1 Carbohydrate metabolism
 It regulates the blood glucose level by converting excess glucose to glycogen, which is stored in
the liver, or converting the stored glycogen to glucose, which is released into the blood.
 It is the main site for storage of glycogen.
2 Lipid metabolism
 It converts excess carbohydrates and amino acids into lipids.
3 Amino acid metabolism
 It breaks down excess amino acids through deamination.

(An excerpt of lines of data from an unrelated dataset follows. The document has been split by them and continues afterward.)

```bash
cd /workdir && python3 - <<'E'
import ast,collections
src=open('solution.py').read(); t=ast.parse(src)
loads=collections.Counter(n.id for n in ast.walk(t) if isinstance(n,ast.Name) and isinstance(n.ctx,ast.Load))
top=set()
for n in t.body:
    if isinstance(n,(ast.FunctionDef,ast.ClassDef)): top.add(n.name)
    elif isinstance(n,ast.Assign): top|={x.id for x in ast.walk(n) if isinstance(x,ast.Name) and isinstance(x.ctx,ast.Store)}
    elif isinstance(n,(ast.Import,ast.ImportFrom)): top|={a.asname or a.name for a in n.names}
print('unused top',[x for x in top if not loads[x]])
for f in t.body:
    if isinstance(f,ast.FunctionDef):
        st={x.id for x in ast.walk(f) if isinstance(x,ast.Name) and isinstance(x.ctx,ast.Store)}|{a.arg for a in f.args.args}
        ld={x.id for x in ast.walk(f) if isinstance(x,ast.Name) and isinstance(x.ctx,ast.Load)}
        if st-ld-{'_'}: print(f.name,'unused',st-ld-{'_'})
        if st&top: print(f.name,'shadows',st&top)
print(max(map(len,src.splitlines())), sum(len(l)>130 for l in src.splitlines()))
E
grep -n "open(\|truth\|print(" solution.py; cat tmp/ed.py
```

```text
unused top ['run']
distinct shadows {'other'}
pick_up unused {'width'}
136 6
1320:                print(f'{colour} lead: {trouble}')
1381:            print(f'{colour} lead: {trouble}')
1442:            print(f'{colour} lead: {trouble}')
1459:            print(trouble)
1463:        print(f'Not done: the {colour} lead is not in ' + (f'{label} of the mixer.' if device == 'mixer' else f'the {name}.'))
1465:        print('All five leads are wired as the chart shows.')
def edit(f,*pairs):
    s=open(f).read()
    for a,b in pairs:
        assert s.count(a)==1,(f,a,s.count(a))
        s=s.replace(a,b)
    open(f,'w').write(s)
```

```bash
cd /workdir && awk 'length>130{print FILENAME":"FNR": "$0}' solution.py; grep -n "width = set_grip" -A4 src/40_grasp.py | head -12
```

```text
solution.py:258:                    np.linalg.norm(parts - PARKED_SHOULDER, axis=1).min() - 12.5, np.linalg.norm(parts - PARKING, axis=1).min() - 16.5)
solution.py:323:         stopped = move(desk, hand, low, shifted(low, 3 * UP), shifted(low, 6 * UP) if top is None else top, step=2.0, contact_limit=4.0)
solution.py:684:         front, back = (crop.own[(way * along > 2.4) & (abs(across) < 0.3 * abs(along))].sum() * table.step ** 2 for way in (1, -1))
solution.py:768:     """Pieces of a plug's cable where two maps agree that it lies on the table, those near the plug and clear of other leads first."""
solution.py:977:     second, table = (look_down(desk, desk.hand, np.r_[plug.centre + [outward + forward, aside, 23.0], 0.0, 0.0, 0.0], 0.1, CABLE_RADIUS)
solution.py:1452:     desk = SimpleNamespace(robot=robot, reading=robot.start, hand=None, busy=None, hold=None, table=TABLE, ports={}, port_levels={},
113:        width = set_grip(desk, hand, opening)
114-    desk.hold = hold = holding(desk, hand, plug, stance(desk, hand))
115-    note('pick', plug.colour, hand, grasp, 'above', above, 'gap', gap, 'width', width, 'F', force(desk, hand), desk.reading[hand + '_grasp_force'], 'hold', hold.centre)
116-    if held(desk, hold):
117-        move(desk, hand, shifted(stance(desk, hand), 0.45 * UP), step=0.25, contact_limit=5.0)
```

 It synthesizes (essential / non-essential) amino acids and converts some amino acids into other
amino acids.
4 Breakdown of old red blood cells and storage of iron
5 Storage of lipid-soluble vitamins and production of vitamin A from carotene.
6 Production of bile
7 Detoxification (解毒)

6.7 Egestion (Book 1A, p. 6-35)

 In the large intestine, the undigested and unabsorbed materials form the faeces.
 Faeces contain dietary fibre, bacteria, secretions from the alimentary canal, dead cells from the
intestinal wall and a small amount of water. They are brown in colour because of the presence of
bile pigments.
 Faeces are temporarily stored in the rectum.
 Faeces are expelled from the body by defaecation (排糞).